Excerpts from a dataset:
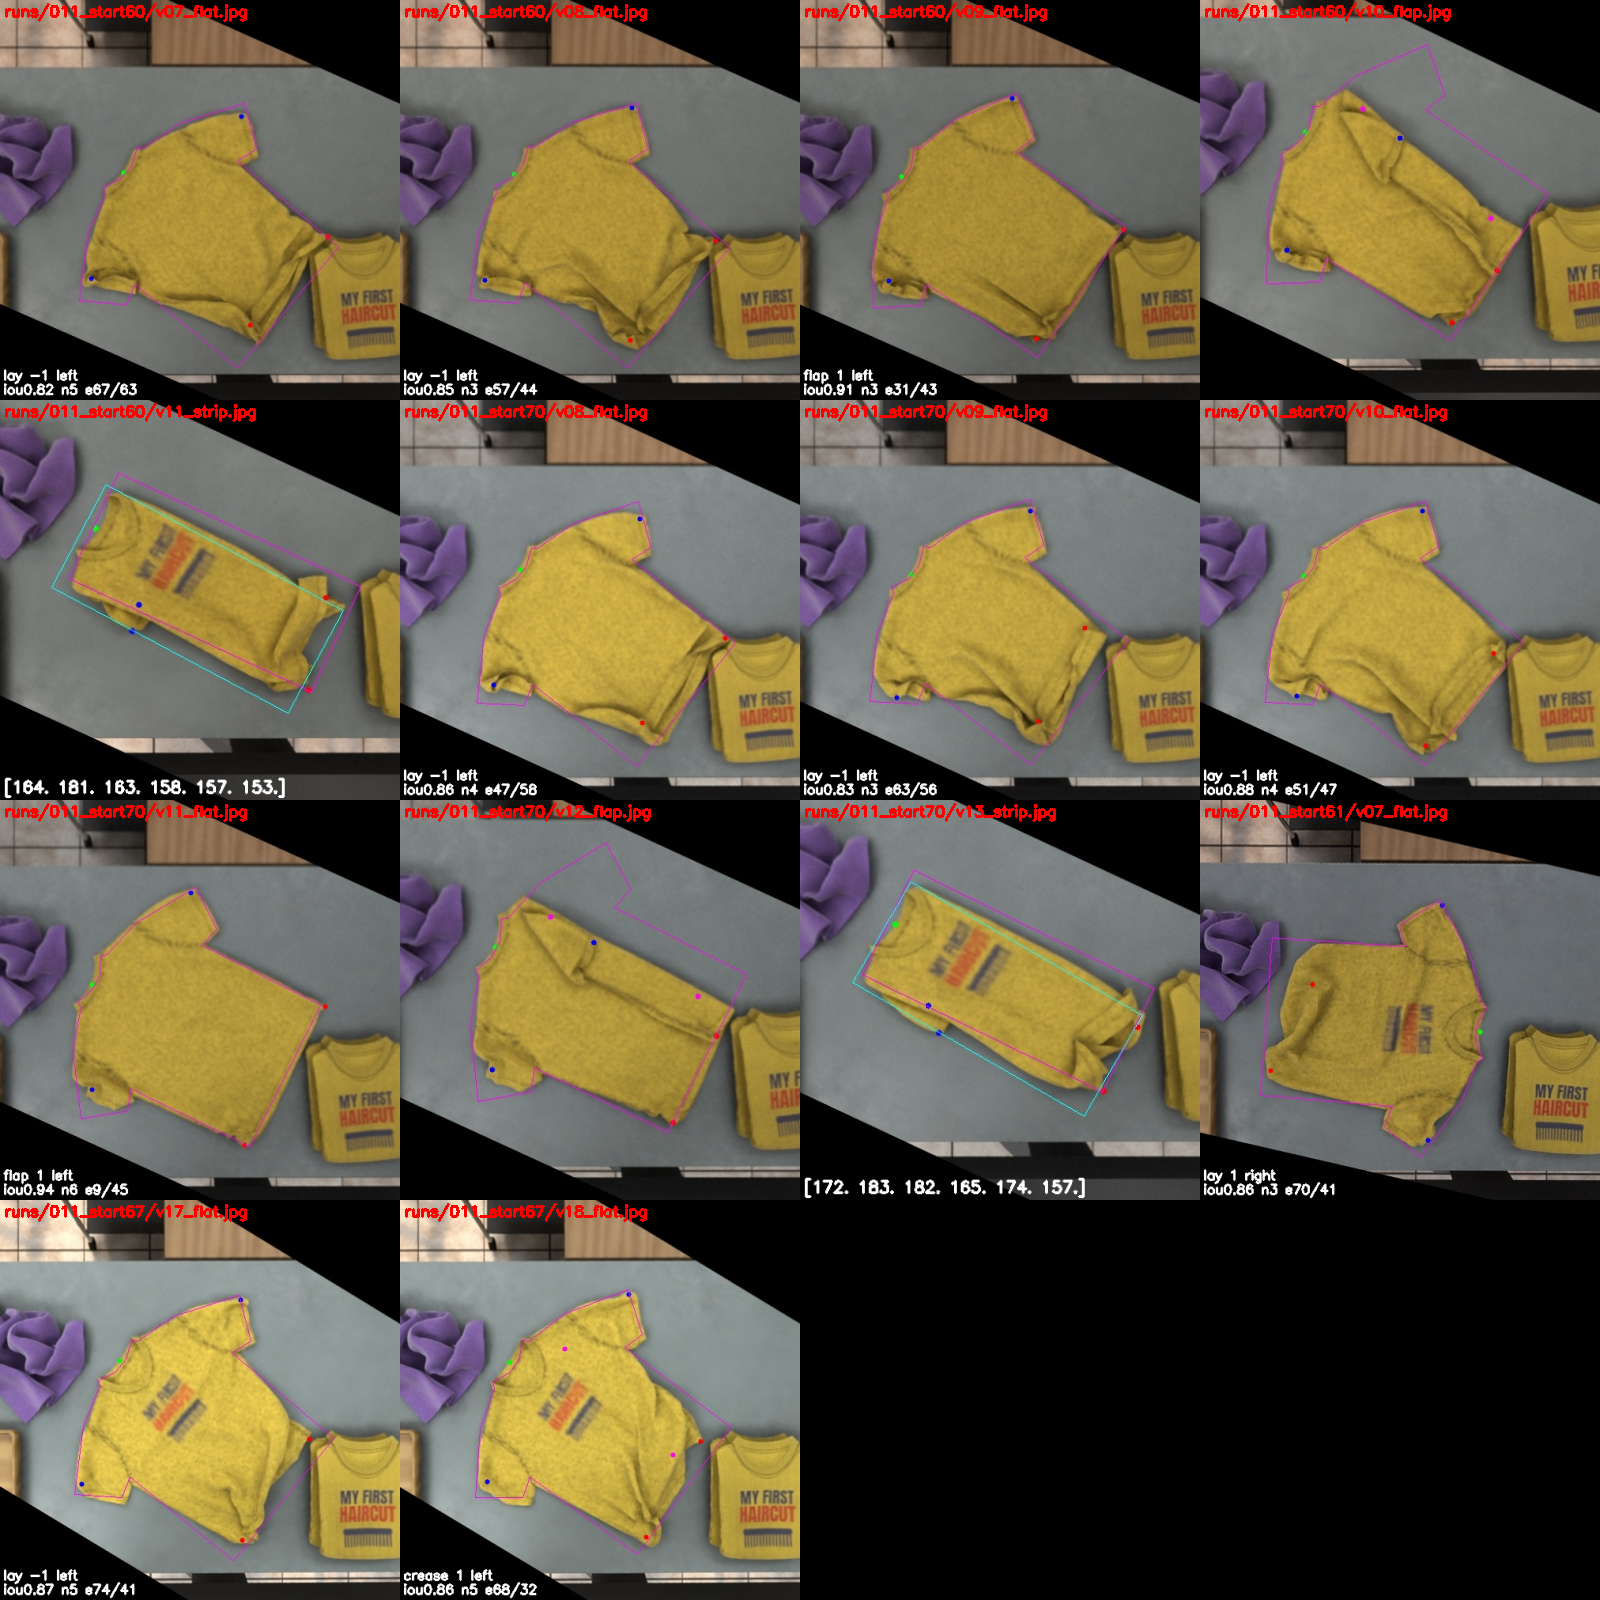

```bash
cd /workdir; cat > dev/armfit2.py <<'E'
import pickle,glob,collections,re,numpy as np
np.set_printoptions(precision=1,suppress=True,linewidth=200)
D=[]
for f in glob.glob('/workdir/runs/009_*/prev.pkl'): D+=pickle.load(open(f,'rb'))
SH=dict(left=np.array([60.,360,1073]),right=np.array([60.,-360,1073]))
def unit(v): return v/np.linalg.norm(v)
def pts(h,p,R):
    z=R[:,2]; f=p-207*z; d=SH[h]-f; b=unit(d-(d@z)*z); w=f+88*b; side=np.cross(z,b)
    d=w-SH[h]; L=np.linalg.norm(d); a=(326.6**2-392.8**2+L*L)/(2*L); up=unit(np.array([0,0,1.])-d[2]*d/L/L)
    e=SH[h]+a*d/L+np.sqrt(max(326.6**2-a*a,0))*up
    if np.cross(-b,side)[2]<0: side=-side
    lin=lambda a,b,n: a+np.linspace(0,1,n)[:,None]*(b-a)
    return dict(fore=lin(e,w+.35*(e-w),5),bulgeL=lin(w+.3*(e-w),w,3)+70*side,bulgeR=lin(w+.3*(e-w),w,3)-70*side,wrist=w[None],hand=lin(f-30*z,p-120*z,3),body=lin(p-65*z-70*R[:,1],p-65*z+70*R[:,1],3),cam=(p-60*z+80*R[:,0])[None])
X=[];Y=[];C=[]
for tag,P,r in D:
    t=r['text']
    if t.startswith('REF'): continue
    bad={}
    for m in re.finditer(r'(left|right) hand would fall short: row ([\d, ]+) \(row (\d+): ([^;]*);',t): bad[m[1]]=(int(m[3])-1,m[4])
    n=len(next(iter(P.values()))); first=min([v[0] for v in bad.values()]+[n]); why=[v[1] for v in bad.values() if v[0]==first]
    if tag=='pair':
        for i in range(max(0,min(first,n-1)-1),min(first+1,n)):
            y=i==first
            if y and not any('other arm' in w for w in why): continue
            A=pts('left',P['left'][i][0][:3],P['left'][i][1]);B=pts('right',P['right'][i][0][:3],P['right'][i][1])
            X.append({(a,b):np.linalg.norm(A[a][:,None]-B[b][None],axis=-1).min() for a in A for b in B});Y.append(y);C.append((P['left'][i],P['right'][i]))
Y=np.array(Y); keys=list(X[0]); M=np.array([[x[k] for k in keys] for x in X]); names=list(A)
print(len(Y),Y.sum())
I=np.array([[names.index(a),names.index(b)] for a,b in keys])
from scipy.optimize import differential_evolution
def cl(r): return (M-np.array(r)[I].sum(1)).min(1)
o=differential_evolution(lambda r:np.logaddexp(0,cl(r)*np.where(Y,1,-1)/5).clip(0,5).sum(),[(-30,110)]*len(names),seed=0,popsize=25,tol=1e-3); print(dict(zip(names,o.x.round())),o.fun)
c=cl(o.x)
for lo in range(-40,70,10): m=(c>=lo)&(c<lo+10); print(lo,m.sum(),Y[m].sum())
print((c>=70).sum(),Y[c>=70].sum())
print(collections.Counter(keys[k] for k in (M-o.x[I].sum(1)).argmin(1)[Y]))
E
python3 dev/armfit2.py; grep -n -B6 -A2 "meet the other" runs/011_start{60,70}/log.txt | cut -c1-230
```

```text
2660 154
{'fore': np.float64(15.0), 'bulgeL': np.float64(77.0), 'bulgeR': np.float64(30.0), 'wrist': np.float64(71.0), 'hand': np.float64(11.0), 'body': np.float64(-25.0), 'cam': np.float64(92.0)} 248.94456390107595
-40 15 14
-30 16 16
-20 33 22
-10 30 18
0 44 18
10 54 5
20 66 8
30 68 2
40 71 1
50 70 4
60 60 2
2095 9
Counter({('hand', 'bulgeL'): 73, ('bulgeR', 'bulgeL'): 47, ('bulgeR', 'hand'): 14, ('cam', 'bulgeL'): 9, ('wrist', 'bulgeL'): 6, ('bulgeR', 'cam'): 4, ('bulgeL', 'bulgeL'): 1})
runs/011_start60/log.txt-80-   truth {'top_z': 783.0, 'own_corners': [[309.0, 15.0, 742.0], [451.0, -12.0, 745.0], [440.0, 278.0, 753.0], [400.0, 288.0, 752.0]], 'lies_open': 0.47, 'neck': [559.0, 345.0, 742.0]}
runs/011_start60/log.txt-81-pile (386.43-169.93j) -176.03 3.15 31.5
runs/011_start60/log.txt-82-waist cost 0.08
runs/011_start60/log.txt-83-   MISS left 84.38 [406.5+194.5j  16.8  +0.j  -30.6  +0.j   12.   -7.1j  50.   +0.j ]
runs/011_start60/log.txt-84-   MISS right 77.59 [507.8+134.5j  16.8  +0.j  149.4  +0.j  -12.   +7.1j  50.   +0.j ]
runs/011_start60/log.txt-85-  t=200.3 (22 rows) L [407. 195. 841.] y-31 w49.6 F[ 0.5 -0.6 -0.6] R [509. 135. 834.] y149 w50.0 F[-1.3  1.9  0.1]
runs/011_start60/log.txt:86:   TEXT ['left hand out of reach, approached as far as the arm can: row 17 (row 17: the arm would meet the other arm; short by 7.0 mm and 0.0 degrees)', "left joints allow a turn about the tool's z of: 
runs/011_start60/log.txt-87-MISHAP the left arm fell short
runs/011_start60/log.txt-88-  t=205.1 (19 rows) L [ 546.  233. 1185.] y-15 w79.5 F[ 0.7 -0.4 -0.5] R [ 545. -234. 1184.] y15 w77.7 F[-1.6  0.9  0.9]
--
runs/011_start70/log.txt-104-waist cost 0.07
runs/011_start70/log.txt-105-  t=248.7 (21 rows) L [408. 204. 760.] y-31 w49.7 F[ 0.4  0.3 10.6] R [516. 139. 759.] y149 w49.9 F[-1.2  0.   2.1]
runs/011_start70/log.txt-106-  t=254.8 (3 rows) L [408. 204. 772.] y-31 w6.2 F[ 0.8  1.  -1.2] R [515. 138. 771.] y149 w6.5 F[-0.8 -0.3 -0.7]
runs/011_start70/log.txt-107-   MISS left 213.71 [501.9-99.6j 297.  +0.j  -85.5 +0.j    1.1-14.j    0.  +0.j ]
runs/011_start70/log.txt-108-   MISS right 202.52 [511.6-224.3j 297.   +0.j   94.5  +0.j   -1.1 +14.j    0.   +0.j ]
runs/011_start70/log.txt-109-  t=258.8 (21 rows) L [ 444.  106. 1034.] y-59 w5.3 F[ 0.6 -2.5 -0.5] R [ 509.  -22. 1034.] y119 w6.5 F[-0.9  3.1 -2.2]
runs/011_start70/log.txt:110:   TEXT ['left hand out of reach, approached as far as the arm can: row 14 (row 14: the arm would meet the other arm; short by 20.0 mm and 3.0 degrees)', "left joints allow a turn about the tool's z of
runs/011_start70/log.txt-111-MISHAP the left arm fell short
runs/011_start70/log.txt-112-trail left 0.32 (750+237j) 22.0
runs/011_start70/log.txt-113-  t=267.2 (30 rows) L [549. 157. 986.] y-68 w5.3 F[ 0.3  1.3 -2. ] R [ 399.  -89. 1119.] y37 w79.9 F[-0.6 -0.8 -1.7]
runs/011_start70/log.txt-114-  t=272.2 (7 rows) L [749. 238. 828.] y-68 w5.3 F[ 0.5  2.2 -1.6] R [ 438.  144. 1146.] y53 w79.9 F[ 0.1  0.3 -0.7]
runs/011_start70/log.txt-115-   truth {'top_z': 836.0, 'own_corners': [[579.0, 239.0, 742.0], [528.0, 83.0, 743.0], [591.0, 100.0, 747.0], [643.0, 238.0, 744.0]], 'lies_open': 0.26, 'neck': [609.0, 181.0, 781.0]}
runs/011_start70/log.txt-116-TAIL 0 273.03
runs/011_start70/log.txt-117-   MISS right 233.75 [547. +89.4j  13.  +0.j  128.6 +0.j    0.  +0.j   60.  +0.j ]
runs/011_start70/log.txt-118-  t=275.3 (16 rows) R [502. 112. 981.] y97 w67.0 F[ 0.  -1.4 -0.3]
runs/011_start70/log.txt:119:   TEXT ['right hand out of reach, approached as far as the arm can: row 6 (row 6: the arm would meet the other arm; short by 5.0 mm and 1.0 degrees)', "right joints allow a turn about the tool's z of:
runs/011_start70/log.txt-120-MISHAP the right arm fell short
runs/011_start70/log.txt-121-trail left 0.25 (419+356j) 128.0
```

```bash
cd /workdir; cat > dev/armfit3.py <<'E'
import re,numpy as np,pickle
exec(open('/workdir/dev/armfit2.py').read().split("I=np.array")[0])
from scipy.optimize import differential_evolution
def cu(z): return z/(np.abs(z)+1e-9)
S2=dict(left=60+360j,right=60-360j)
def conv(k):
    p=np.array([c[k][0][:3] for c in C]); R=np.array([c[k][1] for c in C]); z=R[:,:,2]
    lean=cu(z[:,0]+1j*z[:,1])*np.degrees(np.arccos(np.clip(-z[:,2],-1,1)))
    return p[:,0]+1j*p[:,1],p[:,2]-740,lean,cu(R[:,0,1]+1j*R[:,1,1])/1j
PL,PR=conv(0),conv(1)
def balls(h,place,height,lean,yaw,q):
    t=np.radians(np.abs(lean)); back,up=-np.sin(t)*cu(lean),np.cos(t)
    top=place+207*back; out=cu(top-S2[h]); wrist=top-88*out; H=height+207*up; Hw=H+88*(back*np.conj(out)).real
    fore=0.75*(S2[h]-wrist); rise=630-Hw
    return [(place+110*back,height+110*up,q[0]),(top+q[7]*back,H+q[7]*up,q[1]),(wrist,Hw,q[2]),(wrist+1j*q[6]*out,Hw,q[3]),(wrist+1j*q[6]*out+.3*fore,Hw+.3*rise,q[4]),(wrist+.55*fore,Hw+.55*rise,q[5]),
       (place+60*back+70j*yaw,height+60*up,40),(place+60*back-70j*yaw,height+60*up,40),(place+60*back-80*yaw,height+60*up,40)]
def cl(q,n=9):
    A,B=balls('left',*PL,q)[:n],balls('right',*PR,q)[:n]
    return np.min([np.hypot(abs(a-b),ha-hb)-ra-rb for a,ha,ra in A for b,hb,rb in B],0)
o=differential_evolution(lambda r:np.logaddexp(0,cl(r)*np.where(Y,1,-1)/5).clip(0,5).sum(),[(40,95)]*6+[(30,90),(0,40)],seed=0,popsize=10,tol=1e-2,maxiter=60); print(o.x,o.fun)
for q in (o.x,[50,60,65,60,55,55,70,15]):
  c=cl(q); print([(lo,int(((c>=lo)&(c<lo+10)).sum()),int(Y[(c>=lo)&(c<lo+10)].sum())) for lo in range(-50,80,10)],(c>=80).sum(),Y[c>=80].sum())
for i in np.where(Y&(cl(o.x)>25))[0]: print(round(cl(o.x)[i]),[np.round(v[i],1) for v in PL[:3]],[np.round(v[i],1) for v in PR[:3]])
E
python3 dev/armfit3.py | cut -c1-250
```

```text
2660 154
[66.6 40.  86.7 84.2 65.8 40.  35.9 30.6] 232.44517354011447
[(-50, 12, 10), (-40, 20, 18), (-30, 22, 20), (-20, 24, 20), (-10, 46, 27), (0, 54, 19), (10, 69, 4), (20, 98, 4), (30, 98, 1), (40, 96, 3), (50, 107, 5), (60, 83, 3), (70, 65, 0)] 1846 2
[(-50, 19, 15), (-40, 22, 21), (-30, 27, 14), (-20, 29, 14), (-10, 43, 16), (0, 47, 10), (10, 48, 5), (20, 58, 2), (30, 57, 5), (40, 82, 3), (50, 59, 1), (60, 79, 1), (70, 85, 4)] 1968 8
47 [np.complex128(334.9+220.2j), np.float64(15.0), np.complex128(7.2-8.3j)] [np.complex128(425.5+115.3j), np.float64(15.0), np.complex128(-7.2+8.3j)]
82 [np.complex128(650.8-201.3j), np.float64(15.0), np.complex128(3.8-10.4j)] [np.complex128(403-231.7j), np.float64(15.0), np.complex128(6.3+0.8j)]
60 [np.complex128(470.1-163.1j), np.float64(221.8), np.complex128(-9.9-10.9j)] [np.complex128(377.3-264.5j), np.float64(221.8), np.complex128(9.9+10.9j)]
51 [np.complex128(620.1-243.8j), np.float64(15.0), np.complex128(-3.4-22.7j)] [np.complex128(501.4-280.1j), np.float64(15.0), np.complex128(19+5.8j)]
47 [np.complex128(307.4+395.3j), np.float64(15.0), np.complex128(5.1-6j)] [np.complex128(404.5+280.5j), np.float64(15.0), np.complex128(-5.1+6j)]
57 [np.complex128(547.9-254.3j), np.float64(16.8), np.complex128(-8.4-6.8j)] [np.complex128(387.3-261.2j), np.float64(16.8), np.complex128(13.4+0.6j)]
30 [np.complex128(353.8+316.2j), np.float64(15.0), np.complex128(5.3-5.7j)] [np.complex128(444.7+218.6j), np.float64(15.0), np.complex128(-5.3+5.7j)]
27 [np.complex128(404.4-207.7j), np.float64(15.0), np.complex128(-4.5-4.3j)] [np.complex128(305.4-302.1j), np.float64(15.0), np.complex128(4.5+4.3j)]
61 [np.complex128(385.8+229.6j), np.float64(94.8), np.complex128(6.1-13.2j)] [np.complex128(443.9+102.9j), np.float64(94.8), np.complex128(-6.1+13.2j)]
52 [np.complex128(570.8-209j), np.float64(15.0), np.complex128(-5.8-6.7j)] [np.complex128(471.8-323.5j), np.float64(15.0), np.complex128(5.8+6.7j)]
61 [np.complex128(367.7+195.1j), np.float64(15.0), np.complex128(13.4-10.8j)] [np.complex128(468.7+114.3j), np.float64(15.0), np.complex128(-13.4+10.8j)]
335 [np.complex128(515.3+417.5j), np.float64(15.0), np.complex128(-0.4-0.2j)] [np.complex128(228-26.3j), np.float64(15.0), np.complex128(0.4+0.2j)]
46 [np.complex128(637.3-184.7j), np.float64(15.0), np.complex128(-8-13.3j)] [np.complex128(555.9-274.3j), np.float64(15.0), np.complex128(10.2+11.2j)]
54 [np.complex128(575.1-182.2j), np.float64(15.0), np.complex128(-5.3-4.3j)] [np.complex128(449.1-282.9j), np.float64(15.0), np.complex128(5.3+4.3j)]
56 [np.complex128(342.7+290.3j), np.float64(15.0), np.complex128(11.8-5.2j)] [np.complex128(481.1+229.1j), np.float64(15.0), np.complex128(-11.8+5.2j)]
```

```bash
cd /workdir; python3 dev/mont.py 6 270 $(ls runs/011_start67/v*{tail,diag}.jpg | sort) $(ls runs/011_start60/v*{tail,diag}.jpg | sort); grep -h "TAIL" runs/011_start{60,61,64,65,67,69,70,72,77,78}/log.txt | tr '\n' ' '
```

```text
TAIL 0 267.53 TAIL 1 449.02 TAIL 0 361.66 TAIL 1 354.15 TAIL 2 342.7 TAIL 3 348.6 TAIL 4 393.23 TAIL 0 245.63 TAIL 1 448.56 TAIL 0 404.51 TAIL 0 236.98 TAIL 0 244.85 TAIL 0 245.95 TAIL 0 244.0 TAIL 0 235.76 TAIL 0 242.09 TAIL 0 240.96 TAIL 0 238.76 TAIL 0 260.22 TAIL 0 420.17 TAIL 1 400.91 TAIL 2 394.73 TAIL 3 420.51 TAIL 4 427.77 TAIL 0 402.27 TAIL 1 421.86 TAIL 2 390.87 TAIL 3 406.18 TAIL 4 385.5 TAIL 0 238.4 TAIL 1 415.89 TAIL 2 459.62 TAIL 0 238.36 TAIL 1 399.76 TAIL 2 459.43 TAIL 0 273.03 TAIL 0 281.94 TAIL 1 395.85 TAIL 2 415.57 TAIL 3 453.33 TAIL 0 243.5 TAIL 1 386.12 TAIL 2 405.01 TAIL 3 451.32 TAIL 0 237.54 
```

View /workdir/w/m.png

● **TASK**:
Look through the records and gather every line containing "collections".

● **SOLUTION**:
import pickle,glob,collections,re,numpy as np
print(collections.Counter(keys[k] for k in (M-o.x[I].sum(1)).argmin(1)[Y]))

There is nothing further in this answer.